The digital assets on the newly launched DX.Exchange trading platform, for example, are backed by the equity of the 10 Nasdaq-listed firms and the platform is regulated under the European Union’s Mifid II directive reforms to investment services regulation, enacted “to protect investors and increase transparency and confidence in the industry post-crisis,” reports CNBC.
Because security tokens are stored and managed on blockchain networks, any transactions related to their exchange carry all the same blockchain based benefits such as immutability, transparency and traceability.
Security tokens have benefits over common shares
Security tokens can be issued, tracked and exchanged more easily and securely than common shares. For companies looking to raise funding, STOs could reduce the cost of listing on the stock market. Additionally, besides an equity value, security tokens often also carry a dividend value (based on a percentage of sales, gross profit, or EBITDA), making them more valuable than a conventional common share that does not offer dividends. Security tokens also have benefits for investors over conventional common shares, such as round-the-clock trading capabilities that further enhances convenience and liquidity.
“Security token offerings are a fantastic method of raising capital for companies from both the issuer’s perspective and the investor’s perspective,” said Greg Rubin, CEO of First Bitcoin Capital (OTCMKTS:BITCF). “STO’s work equally well for startups as they do for mature companies, and they also work well for high-tech blockchain companies and for conventional brick-and-mortar companies. ” First Bitcoin Capital recently signed a joint venture agreement with Digimax Global Solutions to facilitate the funding of regulatory-compliant STOs for Western US based clients of both companies.
Combining their expertise from both the token and conventional public capital markets, DigiMax is working to become a world leader in advising companies so they can successfully execute STOs in a 100 percent regulatory compliant manner in any jurisdiction around the world. The company is building a conglomerate of global joint venture partnerships with registered brokers/dealers.

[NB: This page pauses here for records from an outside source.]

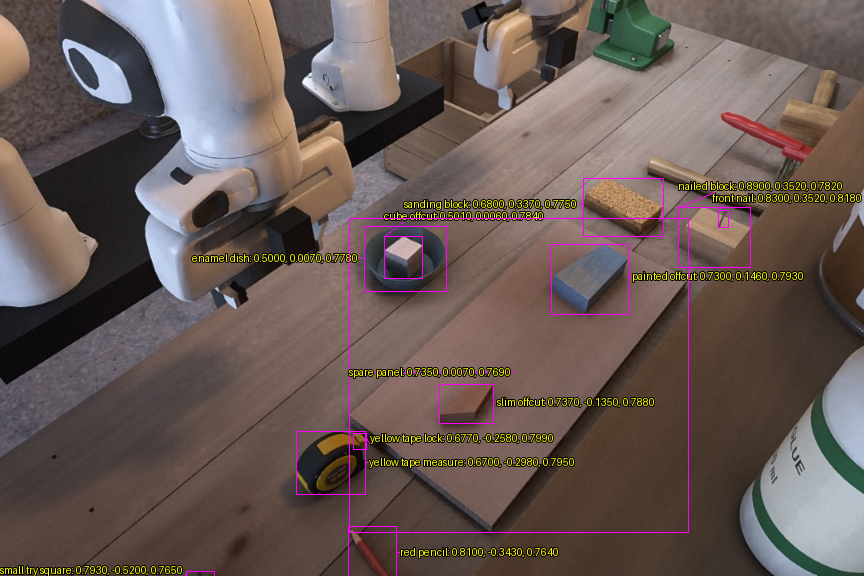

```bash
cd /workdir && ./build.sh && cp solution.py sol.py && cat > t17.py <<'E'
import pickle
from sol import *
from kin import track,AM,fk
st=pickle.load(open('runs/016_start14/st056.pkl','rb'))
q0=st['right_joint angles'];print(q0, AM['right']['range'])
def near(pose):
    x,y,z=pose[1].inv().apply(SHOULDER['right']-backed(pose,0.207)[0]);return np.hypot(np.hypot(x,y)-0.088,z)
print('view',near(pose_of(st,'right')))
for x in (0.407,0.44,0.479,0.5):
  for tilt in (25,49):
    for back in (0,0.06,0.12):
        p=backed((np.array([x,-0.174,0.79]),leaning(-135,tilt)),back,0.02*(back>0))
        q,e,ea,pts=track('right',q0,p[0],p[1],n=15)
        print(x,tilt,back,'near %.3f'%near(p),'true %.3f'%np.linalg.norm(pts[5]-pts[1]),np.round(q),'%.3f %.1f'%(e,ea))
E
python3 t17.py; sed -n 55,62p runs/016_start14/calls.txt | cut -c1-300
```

“We believe that STOs are the wave of the future in capital raising. Of the $1.5 trillion raised globally each year, 20 to 30 percent of that could be done through regulatory-compliant STOs,” DigiMax CEO Chris Carl told the Investing News Network.
Other companies in the security token space include Blockchain Capital, the first company to offer a successful and regulatory compliant security token model, and Spice VC, the first tokenized venture capital firm and one of the first security tokens to be traded on a regulated trading platform in the United States.
As more companies embrace the benefits and expediency of raising capital through security tokens and more government regulators begin to support security tokens as an ideal fit for raising money while protecting investors, we can expect to see more STOs popping up in 2019 and beyond. Investors can take advantage of the growth by paying attention to companies in both the tech and financial advising sides in this market.